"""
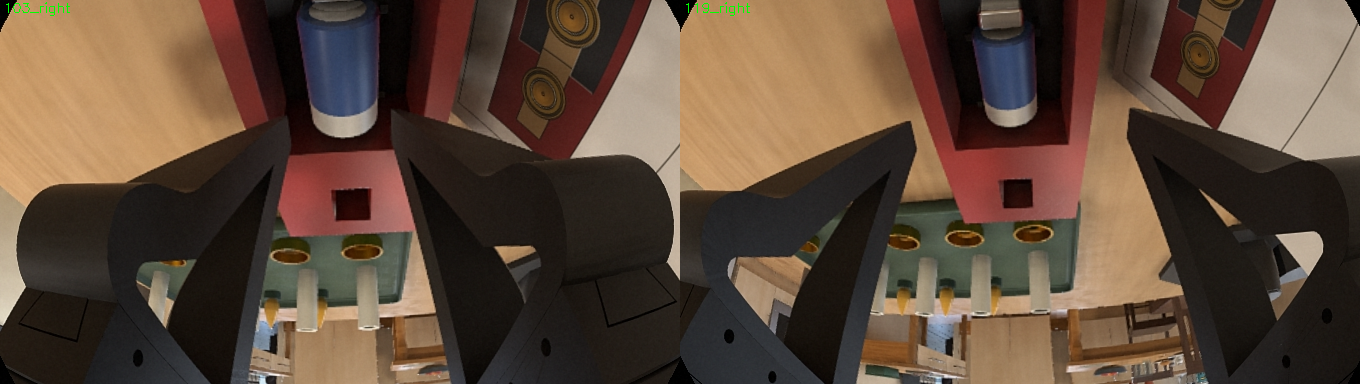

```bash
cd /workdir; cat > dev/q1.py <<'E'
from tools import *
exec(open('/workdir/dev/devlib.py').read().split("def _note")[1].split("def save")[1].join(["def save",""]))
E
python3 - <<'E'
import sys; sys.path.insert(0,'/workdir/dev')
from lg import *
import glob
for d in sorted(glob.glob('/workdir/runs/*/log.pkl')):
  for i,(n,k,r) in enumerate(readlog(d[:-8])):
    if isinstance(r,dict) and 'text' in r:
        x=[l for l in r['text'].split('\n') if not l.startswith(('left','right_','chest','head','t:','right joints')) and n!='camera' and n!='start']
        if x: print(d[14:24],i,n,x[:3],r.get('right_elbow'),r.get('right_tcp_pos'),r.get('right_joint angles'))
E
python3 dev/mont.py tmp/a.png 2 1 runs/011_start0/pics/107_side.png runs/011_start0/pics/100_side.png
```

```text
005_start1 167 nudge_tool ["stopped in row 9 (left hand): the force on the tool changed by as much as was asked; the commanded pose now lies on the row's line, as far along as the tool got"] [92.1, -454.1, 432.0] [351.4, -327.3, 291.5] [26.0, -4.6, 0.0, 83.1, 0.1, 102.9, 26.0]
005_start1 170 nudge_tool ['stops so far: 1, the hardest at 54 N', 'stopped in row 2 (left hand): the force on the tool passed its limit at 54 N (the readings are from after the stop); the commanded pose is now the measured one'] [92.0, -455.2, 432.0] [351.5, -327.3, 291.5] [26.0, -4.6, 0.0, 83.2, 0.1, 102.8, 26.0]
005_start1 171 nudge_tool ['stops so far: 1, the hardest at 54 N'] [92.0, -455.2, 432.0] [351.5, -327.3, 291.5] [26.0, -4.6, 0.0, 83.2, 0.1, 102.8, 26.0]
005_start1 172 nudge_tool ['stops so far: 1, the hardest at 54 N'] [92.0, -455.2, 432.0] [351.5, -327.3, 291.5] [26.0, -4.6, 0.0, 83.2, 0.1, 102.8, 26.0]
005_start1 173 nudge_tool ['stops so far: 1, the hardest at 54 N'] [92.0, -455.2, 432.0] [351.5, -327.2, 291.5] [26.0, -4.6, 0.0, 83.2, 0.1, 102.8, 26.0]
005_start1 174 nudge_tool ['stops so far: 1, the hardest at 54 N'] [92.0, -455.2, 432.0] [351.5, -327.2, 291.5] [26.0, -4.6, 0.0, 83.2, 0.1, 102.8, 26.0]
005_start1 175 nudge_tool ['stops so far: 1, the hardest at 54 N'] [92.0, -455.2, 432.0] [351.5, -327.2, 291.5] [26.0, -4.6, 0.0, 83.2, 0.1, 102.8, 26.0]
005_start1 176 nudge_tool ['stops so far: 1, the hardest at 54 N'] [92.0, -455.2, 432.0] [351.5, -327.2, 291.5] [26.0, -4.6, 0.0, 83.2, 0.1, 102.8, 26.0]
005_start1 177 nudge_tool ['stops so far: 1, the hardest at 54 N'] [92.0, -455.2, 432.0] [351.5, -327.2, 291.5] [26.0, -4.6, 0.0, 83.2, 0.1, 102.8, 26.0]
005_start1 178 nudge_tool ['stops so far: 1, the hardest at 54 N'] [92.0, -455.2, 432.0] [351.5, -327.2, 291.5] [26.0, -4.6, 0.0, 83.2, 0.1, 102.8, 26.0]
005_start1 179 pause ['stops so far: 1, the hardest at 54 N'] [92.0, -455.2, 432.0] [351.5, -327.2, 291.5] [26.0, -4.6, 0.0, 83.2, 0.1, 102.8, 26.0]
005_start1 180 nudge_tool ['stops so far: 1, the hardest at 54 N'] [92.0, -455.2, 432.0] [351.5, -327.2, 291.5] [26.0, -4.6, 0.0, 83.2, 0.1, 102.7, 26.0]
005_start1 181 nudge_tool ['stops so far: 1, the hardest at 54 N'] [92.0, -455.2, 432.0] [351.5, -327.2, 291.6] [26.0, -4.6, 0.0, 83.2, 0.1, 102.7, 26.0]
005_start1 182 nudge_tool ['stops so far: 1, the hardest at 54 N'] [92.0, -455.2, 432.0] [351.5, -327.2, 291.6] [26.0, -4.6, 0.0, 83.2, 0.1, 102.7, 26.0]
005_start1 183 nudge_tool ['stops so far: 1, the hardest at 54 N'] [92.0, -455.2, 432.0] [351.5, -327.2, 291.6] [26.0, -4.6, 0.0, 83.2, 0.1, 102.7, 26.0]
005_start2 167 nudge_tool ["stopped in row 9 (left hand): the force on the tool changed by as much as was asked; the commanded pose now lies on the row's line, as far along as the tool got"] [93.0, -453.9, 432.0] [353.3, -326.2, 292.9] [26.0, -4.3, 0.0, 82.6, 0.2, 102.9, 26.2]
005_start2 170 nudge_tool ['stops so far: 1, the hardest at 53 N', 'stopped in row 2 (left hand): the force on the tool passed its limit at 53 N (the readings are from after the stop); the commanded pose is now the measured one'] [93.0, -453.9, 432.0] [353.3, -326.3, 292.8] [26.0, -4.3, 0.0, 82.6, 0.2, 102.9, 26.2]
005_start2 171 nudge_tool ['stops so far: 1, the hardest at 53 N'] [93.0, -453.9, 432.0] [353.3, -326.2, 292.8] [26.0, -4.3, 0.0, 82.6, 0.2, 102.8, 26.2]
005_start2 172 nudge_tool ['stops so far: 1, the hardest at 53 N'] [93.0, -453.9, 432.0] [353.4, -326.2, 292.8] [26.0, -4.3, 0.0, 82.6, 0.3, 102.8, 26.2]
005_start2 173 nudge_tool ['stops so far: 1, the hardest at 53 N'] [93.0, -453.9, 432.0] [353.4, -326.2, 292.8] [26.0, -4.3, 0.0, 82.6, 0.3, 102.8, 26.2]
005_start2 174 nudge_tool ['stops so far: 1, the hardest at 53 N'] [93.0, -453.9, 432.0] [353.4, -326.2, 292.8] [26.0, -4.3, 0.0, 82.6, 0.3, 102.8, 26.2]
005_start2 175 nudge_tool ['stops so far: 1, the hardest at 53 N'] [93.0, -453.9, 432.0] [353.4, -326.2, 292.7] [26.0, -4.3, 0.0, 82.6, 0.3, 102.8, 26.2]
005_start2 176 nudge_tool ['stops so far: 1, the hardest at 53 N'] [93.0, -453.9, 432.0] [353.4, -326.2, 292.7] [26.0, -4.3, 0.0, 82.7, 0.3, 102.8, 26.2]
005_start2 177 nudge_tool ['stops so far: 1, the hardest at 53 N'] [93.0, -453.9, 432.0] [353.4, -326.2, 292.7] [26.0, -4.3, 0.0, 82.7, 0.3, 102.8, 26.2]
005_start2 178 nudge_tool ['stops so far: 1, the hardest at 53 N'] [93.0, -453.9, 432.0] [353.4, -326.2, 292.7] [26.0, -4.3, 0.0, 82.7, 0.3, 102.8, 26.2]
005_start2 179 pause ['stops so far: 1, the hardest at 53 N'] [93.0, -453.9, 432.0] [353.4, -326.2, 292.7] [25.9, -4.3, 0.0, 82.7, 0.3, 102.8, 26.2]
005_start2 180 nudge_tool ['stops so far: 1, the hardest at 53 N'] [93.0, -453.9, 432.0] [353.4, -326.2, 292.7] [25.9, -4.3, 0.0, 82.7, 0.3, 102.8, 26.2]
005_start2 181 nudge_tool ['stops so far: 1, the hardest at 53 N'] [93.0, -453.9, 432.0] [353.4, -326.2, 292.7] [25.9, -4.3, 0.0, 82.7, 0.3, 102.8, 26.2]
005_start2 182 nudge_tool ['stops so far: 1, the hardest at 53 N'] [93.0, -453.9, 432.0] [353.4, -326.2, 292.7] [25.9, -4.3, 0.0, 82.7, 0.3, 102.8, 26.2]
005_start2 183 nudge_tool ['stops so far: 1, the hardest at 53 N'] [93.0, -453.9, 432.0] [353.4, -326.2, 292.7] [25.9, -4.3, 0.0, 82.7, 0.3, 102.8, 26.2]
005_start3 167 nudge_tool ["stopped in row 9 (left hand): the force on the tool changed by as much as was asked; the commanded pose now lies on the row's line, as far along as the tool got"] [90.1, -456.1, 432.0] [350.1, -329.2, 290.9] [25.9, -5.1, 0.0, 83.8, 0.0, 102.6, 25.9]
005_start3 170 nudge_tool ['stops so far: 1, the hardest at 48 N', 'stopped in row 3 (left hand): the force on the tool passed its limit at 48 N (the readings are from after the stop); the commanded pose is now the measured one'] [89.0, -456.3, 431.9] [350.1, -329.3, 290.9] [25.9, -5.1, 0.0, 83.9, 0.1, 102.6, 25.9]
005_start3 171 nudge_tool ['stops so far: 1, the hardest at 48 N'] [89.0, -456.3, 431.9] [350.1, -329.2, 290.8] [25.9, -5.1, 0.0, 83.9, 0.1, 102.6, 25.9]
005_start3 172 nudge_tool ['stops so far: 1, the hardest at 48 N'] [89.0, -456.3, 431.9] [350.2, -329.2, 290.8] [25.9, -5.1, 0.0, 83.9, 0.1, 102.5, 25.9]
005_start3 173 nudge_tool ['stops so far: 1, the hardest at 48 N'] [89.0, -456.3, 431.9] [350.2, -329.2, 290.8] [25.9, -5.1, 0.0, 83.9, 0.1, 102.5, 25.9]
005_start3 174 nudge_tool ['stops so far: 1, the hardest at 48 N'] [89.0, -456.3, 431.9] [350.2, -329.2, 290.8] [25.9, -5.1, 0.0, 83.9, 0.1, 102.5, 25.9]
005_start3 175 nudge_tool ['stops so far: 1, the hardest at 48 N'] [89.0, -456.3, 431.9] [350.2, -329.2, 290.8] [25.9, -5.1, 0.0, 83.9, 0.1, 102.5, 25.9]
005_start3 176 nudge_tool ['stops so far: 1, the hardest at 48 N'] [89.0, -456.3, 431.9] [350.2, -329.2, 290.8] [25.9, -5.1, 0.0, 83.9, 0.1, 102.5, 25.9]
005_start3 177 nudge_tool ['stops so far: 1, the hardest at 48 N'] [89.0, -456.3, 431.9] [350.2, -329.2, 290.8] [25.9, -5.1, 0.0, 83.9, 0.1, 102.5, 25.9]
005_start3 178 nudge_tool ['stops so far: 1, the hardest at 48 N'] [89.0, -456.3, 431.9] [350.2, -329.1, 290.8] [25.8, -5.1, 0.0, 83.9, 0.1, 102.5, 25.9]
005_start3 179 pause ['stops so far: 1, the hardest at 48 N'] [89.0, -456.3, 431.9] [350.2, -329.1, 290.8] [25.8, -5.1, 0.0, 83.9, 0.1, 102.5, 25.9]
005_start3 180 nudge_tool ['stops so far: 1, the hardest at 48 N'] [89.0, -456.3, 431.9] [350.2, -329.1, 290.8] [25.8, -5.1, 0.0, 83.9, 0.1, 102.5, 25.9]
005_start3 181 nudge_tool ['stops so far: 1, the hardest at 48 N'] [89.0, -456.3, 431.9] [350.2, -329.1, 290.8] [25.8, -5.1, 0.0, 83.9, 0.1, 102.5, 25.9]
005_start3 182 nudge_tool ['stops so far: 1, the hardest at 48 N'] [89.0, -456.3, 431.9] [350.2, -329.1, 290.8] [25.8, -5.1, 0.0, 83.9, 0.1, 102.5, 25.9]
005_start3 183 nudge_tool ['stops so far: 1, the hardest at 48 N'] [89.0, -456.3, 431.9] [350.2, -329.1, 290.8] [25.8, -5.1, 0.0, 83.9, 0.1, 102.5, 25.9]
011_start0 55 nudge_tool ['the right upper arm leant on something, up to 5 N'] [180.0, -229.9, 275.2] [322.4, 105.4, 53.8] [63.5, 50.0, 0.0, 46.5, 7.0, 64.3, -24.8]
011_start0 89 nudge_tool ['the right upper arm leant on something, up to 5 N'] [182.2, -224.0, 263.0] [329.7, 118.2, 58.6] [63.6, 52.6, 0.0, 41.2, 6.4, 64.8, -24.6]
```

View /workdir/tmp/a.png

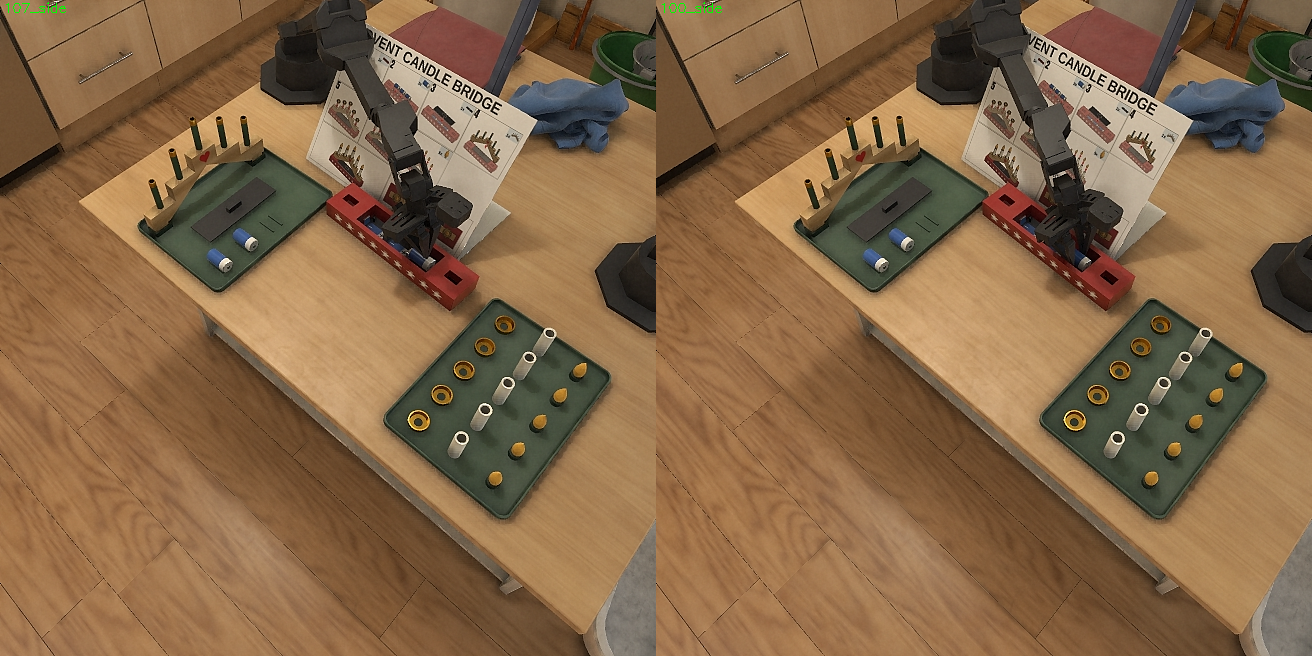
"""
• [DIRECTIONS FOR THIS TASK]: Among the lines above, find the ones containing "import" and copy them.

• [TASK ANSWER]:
from tools import *
import sys; sys.path.insert(0,'/workdir/dev')
from lg import *
import glob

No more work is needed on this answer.